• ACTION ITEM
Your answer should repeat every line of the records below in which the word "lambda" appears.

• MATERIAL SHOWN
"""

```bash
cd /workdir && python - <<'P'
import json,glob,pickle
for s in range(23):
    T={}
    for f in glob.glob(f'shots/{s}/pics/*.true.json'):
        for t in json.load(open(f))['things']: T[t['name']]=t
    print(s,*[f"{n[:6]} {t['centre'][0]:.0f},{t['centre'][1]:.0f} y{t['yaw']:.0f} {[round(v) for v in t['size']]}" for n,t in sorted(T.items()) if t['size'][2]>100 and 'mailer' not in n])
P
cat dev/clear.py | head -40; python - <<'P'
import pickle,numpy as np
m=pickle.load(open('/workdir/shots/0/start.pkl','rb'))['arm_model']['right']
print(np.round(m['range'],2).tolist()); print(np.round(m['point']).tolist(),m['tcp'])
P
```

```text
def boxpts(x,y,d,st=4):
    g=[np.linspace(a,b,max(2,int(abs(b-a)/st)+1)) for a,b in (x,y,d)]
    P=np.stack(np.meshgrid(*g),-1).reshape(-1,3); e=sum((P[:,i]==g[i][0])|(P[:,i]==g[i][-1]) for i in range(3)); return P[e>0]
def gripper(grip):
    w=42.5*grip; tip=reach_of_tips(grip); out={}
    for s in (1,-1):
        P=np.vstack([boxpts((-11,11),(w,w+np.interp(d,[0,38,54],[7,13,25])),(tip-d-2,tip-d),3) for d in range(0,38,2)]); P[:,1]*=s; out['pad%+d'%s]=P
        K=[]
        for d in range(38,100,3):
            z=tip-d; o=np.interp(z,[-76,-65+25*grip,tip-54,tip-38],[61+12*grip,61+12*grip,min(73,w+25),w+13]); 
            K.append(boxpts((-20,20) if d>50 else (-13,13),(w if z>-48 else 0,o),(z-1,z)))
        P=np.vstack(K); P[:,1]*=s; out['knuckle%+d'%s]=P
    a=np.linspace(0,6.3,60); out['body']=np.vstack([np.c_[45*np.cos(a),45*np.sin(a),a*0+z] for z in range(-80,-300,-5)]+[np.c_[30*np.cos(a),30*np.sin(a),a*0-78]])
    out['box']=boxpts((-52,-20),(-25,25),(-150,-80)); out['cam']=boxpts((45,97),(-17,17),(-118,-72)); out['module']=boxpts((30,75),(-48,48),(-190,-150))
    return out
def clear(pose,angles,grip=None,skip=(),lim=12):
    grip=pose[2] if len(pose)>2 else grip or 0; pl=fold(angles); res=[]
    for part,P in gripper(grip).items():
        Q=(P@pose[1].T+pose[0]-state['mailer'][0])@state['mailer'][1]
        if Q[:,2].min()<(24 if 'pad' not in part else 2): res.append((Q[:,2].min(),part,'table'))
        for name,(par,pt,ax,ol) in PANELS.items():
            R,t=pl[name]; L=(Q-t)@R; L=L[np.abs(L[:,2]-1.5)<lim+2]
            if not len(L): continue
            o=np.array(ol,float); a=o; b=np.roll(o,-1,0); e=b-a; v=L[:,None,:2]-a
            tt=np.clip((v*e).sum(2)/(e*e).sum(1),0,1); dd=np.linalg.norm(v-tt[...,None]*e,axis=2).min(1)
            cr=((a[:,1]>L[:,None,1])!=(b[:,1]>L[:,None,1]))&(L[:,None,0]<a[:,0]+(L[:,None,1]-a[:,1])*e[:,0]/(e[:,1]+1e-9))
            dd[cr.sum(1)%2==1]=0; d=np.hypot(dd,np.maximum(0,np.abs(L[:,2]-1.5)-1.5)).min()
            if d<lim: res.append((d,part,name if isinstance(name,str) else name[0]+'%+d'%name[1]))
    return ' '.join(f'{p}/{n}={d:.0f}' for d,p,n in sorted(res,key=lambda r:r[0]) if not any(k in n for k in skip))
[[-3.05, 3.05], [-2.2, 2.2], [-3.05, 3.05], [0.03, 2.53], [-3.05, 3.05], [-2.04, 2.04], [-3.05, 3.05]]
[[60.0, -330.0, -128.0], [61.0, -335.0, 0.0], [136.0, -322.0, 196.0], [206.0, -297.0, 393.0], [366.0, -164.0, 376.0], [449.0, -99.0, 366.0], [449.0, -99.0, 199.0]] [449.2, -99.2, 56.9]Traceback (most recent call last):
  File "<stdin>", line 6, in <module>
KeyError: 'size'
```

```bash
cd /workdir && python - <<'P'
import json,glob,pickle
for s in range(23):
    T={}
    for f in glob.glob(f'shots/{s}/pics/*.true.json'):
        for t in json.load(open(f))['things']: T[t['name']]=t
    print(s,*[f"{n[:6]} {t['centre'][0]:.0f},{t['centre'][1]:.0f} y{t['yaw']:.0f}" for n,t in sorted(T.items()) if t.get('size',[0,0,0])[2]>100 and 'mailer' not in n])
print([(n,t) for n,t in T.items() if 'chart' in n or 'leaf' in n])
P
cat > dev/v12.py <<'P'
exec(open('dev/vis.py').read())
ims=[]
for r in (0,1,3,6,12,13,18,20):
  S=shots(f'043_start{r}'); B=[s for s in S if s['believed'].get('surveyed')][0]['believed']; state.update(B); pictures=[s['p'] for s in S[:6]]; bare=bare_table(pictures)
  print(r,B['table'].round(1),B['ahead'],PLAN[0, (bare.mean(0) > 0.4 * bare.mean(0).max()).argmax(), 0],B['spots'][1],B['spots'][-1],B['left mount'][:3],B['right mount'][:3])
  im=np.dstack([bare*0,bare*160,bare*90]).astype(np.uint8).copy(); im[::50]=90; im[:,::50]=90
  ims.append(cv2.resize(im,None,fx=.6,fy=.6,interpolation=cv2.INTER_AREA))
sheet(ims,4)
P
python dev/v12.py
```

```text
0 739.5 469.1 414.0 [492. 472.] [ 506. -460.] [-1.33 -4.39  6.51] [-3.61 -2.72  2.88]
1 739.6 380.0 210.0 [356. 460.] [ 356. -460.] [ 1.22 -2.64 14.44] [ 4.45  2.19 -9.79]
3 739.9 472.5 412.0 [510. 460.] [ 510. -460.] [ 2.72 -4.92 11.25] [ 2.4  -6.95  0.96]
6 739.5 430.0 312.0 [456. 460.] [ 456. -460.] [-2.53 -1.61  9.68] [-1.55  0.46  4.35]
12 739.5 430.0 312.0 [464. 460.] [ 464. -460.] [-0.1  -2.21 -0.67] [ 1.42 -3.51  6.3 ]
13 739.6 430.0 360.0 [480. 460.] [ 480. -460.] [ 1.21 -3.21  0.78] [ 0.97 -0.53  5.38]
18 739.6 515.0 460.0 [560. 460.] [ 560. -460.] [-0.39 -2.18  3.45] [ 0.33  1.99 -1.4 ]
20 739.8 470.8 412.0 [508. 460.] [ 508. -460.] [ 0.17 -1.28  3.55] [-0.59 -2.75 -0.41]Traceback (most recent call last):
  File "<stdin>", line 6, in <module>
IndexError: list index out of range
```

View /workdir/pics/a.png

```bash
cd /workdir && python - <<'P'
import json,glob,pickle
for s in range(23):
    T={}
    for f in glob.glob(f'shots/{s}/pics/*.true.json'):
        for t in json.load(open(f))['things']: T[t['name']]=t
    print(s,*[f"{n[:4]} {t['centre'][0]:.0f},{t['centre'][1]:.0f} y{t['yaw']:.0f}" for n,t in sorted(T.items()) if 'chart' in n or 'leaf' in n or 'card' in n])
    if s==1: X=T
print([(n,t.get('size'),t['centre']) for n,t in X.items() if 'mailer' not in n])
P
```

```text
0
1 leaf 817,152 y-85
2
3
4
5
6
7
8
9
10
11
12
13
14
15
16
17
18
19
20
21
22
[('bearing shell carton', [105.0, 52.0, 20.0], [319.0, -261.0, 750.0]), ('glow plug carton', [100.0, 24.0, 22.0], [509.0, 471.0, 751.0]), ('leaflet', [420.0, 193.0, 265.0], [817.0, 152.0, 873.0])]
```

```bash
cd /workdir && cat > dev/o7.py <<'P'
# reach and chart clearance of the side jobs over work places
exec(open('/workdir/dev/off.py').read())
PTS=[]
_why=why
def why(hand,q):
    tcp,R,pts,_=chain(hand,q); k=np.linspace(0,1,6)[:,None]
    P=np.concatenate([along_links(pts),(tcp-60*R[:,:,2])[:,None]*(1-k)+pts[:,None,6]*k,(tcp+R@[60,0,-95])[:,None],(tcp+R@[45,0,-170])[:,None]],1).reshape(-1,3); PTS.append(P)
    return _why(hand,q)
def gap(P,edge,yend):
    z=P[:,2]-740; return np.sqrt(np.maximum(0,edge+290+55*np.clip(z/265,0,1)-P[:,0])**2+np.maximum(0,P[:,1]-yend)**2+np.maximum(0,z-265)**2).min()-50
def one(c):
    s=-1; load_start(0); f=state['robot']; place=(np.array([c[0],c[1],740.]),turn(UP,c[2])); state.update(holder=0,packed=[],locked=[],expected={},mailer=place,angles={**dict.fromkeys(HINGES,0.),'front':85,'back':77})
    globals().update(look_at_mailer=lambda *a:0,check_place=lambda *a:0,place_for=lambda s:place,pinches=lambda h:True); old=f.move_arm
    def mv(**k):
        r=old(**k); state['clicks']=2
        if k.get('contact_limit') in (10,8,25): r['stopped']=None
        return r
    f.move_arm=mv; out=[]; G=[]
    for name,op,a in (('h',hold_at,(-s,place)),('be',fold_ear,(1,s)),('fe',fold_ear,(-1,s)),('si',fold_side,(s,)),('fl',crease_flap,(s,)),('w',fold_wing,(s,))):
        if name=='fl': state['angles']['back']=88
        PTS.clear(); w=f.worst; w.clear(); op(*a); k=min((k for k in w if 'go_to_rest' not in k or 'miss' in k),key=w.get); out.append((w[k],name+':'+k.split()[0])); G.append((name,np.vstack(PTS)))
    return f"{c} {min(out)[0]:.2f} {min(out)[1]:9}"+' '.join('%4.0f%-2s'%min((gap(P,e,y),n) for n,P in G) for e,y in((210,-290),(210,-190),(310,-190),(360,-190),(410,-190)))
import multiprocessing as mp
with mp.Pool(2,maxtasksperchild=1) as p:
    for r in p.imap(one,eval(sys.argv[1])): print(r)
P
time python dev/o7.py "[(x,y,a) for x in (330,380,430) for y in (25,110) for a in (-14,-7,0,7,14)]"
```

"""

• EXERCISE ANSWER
    return ' '.join(f'{p}/{n}={d:.0f}' for d,p,n in sorted(res,key=lambda r:r[0]) if not any(k in n for k in skip))
    globals().update(look_at_mailer=lambda *a:0,check_place=lambda *a:0,place_for=lambda s:place,pinches=lambda h:True); old=f.move_arm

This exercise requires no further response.